A tailored repayment strategy for your chiropractic loan
The above examples describe optimal repayment strategies for a given situation. But things may be very different if Brett has many children (in which case IDR becomes an even better option) or private loans (in which case refinancing to lower interest rates becomes almost the only way to save money). If you took out a six-figure loan when you graduated from chiropractic school, click the button below to ask us a question about your situation.
Our team helps chiropractors by providing low-cost, flat-rate advice against high student loans. We perform a comprehensive credit analysis using our proprietary modeling tool to determine the best repayment options for your loan type. (Government repayment plans, refinancing with private student loans, etc.) We have helped over 90% of our clients with an average of $50,000 over the life of their loans. Get a plan for your DC student loans Refinance your student loan and receive a bonus in 2021.
Frequently Asked Questions
Do chiropractors qualify for student loan forgiveness?
In 2017, a large number of students who have enrolled to become chiropractors have started to apply for student loans. Some of these students are supposed to have been taking out the loans to help with their education and to cover living costs, but the fact is that they are taking on debt that they may not be able to afford. Any student whose loan is not yet paid back will have to go through a lot of hassle before the debt is forgiven.
The cost of a college education has never been higher, with costs estimated to be over $200,000 for four years. If you’re about to enter one of the most expensive years of your life, may I suggest that you consider a career in medicine? I know, I know. It’s no secret that chiropractors are notorious for being underpaid, and for not providing much in the way of health services.
What do I do if my student loan is too high?
As many of us know, student loans have been a nightmare to pay off. Here at University of the Universe, we are dedicated to providing the best service possible to our students and their families, helping them pay off their loans, and providing hope and encouragement for those that struggle with debt. If you rely on student loans to attend your post-secondary institution, you may find that your monthly payments are higher than you expected. This doesn’t have to be a disaster; there are things you can do to lower the amount you pay each month starting now.

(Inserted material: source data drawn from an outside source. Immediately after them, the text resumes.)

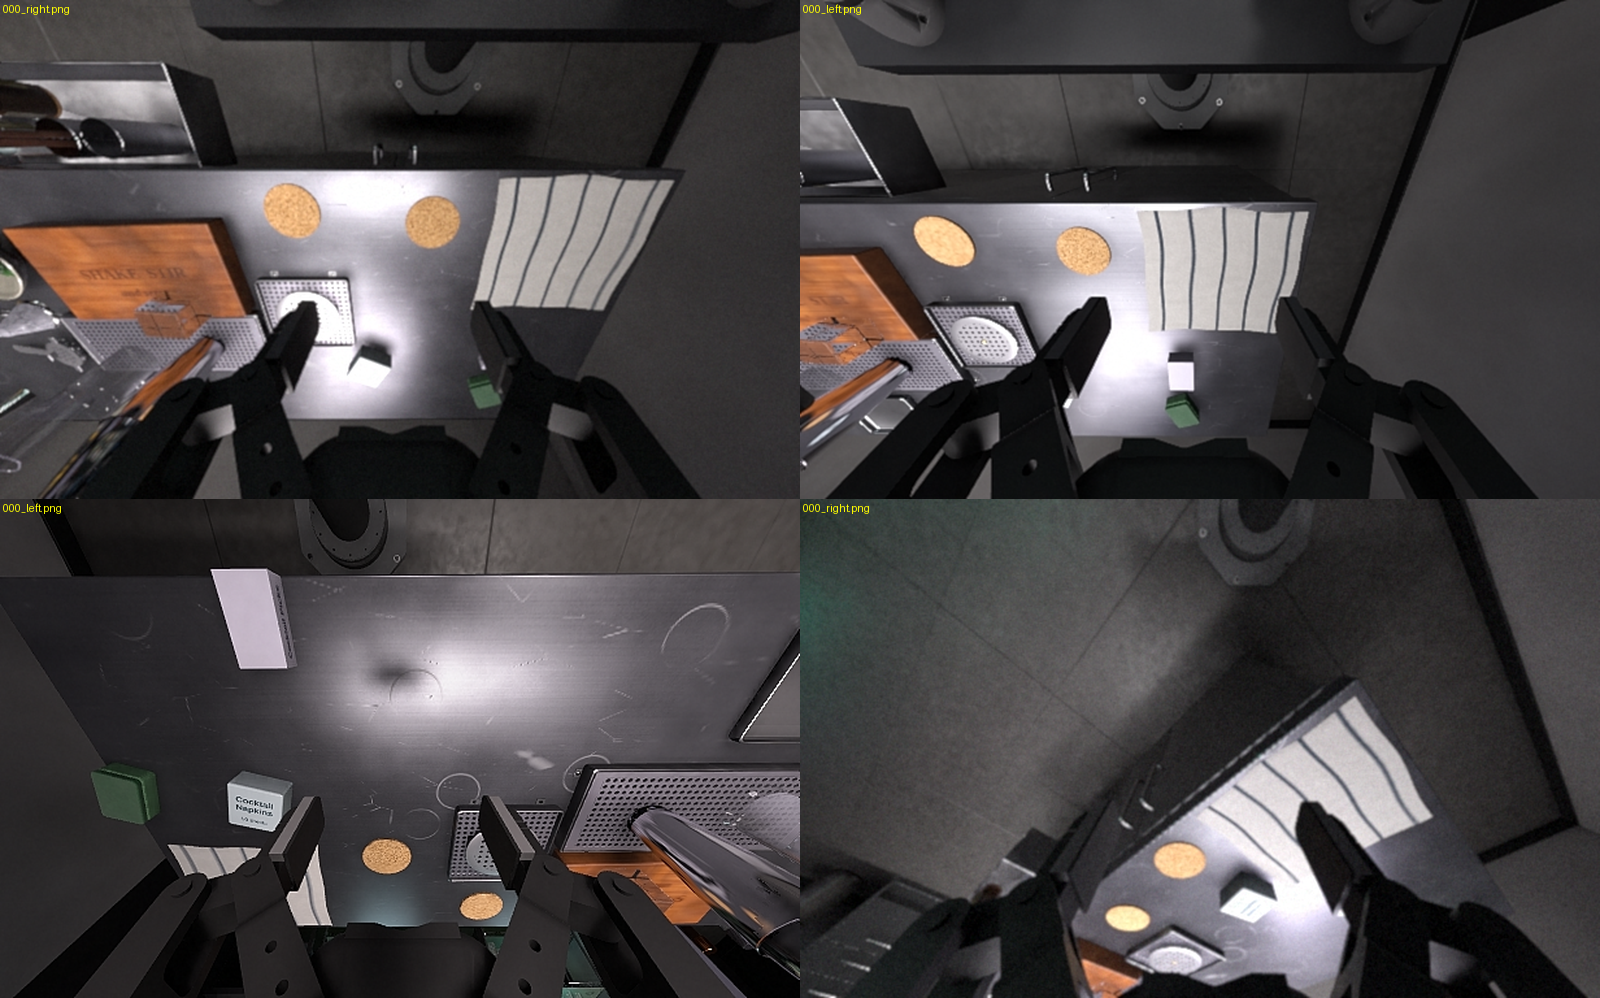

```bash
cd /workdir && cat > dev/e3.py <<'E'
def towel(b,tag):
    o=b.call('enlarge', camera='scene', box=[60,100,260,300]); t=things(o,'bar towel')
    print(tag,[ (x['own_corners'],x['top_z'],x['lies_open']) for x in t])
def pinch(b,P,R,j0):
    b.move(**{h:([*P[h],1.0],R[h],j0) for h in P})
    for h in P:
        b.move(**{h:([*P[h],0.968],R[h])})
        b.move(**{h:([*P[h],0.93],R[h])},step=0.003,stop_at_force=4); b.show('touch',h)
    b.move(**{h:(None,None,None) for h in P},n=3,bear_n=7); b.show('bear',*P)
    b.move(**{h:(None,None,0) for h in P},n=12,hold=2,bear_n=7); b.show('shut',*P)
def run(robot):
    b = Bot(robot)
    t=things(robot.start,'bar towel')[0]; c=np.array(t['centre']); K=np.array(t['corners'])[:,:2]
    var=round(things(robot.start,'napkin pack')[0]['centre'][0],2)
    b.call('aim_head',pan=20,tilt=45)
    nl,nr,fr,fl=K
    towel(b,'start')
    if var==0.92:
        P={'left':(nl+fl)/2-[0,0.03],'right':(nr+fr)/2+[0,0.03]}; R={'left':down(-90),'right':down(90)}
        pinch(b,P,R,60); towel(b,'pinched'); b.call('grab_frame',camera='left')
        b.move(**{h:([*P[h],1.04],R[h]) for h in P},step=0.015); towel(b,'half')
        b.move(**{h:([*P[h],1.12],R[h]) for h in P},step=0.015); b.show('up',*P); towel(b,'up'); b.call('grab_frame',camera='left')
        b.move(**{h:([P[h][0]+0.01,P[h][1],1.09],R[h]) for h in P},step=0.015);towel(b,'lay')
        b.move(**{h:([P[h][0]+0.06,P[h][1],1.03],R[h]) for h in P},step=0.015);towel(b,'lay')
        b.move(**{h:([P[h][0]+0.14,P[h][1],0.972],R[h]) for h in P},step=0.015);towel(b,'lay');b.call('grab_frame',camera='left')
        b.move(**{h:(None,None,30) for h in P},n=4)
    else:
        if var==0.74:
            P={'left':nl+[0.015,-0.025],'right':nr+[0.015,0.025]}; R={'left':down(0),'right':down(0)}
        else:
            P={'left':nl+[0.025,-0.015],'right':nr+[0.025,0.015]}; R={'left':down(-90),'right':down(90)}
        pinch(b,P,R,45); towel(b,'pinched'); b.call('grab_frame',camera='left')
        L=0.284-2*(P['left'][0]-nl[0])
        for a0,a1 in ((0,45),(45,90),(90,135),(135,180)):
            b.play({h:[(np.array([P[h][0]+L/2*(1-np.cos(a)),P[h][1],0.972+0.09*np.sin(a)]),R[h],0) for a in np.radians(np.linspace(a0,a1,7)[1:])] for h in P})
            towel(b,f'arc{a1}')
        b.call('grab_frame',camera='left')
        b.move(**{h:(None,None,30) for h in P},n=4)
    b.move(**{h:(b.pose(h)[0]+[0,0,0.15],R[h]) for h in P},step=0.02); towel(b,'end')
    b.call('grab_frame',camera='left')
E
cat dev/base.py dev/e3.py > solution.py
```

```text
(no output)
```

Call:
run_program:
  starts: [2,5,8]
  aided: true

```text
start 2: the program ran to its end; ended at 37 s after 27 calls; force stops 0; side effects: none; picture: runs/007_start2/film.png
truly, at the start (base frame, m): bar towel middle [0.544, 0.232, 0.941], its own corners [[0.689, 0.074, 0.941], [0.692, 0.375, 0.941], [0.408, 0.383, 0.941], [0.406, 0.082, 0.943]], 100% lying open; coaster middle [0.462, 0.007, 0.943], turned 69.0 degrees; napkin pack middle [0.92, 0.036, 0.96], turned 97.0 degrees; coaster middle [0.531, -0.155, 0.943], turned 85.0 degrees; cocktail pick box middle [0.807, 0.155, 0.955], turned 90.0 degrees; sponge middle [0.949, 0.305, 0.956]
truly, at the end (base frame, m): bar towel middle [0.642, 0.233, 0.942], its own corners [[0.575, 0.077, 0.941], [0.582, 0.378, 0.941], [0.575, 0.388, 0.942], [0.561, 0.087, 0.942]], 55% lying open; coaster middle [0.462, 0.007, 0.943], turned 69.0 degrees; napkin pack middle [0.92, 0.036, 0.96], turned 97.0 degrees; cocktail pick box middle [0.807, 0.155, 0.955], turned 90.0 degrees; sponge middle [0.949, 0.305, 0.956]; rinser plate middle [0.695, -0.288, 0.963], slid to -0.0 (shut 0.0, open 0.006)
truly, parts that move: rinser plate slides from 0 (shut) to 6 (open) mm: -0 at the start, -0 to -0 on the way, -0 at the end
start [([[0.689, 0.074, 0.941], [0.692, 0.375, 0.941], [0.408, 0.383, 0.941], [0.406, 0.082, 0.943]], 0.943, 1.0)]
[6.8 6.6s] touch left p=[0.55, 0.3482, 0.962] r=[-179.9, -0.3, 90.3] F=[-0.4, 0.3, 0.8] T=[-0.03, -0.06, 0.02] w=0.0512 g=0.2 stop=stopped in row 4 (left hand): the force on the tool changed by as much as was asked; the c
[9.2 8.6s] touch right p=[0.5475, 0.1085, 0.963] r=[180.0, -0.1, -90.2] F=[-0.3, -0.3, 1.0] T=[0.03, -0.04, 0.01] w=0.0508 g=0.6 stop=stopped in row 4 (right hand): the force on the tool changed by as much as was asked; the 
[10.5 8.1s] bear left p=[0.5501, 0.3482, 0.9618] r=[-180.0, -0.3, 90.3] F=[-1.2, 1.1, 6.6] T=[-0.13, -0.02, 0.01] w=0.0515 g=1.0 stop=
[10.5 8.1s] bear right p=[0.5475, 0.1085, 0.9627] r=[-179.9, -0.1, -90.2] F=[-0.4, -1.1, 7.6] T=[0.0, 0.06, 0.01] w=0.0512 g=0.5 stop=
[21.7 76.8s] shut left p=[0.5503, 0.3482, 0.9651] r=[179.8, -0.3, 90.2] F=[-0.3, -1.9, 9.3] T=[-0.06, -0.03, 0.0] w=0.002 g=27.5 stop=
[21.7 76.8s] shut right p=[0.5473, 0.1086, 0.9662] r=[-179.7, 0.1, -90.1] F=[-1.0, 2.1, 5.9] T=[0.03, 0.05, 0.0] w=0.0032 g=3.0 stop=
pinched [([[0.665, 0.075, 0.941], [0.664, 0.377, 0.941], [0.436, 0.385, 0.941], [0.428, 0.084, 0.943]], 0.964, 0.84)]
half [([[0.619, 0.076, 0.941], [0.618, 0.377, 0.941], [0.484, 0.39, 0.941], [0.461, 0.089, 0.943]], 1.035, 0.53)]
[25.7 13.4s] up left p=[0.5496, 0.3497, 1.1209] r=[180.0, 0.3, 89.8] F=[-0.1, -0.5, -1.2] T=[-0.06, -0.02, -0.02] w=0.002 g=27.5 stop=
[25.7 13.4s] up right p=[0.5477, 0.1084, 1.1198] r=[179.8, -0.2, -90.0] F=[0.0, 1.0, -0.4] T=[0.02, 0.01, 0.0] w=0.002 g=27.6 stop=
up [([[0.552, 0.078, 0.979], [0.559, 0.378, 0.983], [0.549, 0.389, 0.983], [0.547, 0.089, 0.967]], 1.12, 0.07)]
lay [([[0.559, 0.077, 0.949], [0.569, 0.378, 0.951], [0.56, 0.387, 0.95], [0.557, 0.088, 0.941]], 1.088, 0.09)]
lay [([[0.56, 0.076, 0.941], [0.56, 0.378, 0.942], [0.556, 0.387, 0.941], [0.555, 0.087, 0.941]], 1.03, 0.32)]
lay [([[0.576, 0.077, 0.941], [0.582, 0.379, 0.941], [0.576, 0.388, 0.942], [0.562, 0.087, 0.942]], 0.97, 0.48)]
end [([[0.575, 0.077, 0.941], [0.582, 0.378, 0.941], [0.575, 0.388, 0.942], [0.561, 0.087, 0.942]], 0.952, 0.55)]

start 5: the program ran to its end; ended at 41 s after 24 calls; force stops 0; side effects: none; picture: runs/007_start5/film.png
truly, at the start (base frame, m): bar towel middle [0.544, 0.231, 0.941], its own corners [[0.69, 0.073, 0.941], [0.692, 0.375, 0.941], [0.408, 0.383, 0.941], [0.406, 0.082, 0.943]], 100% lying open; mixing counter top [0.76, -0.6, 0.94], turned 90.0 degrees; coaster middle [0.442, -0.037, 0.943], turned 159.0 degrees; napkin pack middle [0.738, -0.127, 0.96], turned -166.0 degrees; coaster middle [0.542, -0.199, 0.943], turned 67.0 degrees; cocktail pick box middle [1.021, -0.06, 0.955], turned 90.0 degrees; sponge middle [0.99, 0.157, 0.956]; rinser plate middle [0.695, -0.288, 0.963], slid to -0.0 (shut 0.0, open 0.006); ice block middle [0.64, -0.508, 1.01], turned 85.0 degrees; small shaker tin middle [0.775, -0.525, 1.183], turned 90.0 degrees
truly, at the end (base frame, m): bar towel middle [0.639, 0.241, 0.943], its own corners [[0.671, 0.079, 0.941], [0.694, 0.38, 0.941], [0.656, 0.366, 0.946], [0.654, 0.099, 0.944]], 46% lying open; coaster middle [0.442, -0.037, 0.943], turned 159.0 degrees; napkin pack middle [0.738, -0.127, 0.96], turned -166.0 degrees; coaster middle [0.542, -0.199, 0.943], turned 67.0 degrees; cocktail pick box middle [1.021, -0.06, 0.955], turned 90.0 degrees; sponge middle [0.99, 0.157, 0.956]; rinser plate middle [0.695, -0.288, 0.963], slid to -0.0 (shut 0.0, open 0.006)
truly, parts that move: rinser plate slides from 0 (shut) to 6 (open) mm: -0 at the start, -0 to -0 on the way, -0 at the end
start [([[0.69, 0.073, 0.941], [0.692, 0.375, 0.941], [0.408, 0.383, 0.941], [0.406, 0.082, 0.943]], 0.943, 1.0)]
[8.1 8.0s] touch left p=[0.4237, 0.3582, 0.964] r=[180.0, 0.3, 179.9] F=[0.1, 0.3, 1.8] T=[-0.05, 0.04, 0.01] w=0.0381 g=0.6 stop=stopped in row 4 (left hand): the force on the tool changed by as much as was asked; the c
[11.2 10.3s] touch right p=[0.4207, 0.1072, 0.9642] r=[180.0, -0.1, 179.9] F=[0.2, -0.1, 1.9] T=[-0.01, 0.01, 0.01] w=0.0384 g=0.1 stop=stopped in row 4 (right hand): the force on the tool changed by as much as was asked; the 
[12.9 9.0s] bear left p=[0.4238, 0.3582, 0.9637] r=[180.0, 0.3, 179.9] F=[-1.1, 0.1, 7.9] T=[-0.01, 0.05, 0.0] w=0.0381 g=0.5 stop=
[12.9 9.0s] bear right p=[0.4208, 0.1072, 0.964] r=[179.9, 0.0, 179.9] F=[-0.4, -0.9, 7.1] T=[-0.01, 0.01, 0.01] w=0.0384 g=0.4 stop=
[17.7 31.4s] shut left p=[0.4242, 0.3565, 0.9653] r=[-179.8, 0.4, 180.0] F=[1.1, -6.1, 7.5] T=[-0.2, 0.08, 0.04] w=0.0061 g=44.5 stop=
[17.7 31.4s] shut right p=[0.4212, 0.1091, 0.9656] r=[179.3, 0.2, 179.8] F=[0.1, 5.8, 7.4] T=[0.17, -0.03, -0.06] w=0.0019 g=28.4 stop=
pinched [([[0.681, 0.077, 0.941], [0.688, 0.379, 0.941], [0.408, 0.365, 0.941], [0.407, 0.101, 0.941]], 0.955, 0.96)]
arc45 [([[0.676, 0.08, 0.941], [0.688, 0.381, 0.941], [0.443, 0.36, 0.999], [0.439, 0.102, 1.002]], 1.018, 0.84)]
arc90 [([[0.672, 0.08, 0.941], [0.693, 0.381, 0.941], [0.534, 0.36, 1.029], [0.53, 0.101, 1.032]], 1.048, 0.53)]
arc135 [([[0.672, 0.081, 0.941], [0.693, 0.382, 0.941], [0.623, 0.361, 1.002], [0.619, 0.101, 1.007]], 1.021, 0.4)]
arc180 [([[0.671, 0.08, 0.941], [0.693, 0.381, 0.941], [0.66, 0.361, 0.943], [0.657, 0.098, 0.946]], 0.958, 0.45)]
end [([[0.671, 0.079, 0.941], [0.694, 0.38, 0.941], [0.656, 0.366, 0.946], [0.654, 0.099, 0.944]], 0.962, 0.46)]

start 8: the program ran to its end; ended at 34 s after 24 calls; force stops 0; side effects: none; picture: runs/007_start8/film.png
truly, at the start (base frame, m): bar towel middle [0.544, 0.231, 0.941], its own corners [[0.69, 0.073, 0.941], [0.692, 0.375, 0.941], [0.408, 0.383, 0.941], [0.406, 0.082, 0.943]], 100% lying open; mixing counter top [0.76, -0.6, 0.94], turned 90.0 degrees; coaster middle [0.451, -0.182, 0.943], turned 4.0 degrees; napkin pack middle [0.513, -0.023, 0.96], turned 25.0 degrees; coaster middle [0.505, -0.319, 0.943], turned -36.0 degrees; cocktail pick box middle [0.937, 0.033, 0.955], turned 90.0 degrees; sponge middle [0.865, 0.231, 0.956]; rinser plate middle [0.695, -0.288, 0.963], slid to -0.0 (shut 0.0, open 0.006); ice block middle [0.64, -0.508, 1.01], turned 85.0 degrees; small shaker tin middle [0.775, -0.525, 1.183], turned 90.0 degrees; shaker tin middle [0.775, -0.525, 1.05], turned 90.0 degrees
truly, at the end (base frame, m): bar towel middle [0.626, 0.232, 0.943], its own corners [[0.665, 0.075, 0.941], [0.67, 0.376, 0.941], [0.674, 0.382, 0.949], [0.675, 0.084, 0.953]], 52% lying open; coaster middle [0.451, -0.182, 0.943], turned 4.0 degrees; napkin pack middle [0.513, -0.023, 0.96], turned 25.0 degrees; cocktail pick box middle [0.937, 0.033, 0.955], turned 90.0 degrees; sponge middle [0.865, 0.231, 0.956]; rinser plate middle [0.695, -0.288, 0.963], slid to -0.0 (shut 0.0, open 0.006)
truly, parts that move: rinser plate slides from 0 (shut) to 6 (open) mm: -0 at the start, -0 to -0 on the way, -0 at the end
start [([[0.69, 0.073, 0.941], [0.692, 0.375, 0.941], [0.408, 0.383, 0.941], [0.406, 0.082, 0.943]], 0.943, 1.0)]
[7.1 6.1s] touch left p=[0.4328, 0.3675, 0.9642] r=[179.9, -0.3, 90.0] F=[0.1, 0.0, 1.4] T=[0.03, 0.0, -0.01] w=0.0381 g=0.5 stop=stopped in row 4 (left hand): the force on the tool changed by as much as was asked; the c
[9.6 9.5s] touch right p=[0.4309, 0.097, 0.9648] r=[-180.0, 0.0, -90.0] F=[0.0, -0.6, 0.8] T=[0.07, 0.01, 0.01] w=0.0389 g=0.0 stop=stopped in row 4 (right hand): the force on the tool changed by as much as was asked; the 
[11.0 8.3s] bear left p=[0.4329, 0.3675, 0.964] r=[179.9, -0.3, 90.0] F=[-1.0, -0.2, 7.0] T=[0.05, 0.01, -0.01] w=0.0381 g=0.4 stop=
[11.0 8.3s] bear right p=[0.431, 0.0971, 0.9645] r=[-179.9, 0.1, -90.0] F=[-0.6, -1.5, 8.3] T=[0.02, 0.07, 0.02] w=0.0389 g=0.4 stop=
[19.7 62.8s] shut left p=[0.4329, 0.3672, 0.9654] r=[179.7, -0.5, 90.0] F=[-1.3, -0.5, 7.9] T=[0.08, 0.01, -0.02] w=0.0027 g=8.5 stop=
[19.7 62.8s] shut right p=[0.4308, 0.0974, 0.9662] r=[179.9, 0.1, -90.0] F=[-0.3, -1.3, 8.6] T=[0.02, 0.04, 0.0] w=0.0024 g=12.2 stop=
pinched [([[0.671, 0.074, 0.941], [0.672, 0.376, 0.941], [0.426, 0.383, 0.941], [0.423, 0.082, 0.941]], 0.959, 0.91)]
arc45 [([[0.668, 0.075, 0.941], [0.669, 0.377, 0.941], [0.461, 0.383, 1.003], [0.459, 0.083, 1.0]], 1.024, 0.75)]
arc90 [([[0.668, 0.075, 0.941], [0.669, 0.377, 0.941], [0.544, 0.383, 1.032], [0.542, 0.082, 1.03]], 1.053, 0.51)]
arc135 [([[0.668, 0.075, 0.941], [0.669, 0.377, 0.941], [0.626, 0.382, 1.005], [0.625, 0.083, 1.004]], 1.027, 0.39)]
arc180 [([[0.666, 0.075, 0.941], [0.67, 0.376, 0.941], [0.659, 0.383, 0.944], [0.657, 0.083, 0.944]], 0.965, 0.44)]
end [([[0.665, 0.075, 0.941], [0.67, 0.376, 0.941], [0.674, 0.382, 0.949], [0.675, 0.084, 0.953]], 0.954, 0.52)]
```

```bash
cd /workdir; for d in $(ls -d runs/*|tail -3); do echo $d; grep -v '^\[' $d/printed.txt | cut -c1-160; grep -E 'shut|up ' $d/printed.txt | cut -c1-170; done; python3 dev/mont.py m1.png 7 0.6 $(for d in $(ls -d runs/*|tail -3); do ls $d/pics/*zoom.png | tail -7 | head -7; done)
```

What percentage of students pay back their loan?
Last Spring, I was in undergrad and I know that if I was a student today, I would have never made it to graduation. The college I attended was average at best. It is the same for many students, today. They spend their money on brand name clothes, eat at those expensive restaurants, and buy those expensive cars. All to impress, get a job, and get a bigger paycheck, so they can take out more loans.
I wanted to write this post after seeing the headlines of Post Grad Problems, and how students are now getting loans to study for a PhD, and are unable to pay them back. When I started studying at university, I was able to pay my loan back within the first 6 months, whereas now I am in year 11 (I am a mature age student) and I still cannot afford to pay off the loan, and am therefore still paying back.